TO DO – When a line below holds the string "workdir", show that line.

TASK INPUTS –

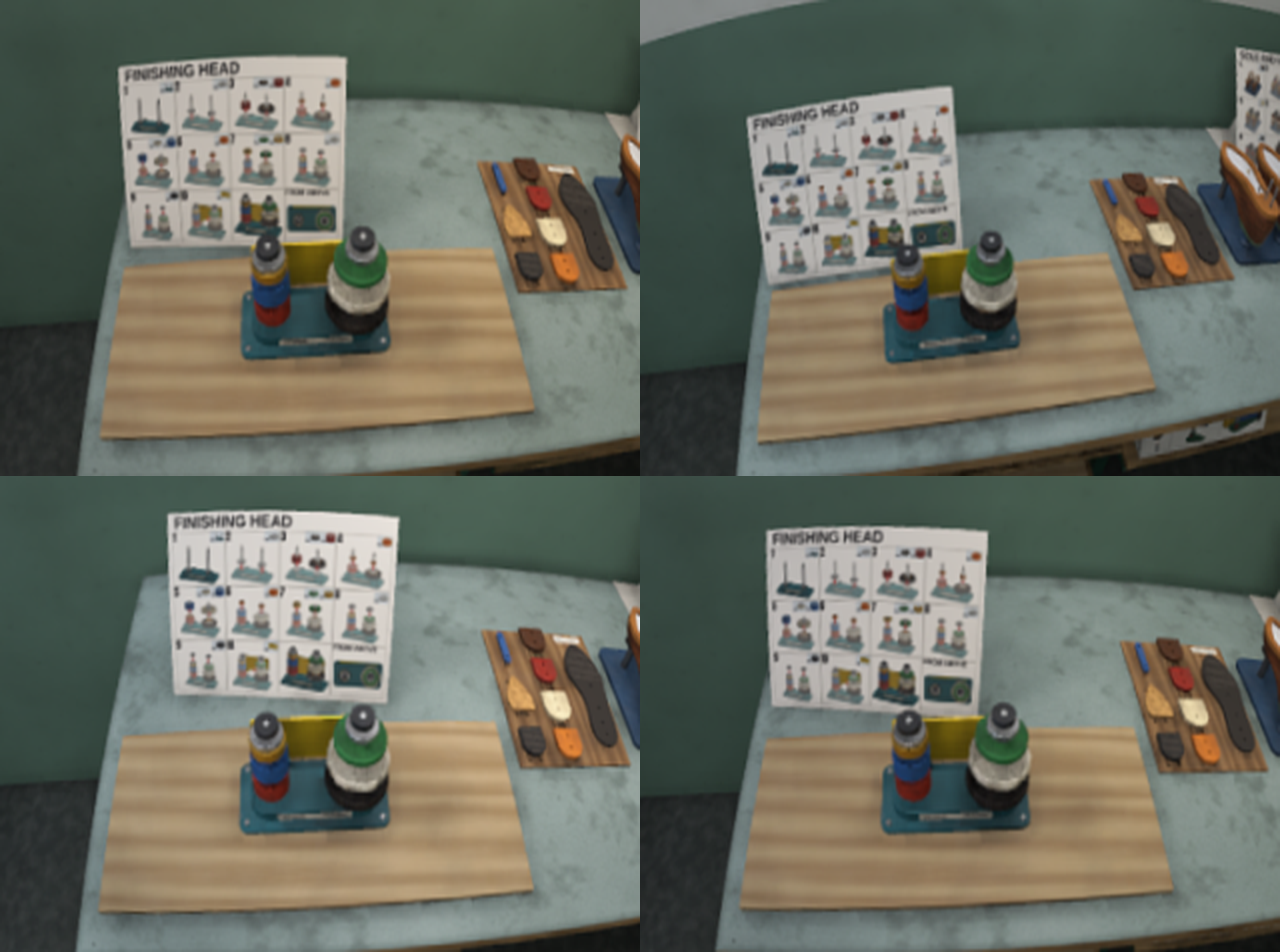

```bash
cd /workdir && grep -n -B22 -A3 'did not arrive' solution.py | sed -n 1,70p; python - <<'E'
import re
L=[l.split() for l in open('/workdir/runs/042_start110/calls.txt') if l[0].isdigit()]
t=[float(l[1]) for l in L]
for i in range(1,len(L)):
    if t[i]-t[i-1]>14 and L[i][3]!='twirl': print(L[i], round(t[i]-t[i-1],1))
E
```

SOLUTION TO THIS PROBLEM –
cd /workdir && grep -n -B22 -A3 'did not arrive' solution.py | sed -n 1,70p; python - <<'E'
L=[l.split() for l in open('/workdir/runs/042_start110/calls.txt') if l[0].isdigit()]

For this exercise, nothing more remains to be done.